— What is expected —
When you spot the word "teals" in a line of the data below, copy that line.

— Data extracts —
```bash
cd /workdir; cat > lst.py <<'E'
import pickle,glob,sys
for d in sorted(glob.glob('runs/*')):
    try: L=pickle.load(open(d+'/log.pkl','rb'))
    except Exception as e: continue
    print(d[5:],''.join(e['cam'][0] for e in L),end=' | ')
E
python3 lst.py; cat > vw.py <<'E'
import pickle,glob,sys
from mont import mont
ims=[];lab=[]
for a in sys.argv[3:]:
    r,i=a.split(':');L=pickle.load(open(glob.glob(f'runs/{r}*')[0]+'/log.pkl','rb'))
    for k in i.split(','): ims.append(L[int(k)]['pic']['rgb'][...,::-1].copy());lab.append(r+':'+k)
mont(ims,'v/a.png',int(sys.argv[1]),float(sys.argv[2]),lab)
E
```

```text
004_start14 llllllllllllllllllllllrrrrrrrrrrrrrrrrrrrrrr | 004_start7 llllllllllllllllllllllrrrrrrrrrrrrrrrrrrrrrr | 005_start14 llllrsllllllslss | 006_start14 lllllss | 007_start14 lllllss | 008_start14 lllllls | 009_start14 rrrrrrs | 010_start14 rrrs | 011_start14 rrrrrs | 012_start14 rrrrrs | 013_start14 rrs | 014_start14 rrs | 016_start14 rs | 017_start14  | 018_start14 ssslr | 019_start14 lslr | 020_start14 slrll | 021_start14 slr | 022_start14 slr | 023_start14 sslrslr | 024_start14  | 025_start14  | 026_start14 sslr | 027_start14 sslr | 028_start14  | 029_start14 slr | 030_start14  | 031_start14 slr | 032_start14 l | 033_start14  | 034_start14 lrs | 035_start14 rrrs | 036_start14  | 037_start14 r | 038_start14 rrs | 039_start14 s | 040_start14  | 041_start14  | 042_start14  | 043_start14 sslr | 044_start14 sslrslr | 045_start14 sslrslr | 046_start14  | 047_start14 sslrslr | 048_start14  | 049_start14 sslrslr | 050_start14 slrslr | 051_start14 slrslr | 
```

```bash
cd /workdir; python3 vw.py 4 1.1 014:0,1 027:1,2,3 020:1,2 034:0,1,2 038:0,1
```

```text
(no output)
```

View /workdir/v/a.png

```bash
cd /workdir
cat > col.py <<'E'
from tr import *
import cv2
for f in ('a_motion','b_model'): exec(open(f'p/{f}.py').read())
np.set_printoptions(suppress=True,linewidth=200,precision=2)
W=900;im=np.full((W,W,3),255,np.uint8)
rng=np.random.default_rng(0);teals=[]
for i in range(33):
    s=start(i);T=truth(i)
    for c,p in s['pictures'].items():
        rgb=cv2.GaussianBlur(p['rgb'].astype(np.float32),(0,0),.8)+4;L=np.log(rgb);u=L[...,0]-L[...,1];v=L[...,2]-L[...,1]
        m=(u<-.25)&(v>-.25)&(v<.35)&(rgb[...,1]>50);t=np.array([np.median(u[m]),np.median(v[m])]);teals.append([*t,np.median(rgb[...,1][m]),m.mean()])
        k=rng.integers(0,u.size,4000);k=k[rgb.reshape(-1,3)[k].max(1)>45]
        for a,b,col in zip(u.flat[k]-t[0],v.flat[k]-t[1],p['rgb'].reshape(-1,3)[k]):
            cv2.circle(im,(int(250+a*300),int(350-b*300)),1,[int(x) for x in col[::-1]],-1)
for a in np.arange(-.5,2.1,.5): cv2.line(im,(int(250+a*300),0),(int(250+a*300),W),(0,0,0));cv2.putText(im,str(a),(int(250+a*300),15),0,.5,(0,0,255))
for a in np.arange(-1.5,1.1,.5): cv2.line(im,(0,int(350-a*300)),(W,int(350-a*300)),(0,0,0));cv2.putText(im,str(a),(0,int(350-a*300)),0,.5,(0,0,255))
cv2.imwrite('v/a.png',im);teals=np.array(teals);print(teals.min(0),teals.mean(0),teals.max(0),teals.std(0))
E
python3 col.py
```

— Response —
rng=np.random.default_rng(0);teals=[]
        m=(u<-.25)&(v>-.25)&(v<.35)&(rgb[...,1]>50);t=np.array([np.median(u[m]),np.median(v[m])]);teals.append([*t,np.median(rgb[...,1][m]),m.mean()])
cv2.imwrite('v/a.png',im);teals=np.array(teals);print(teals.min(0),teals.mean(0),teals.max(0),teals.std(0))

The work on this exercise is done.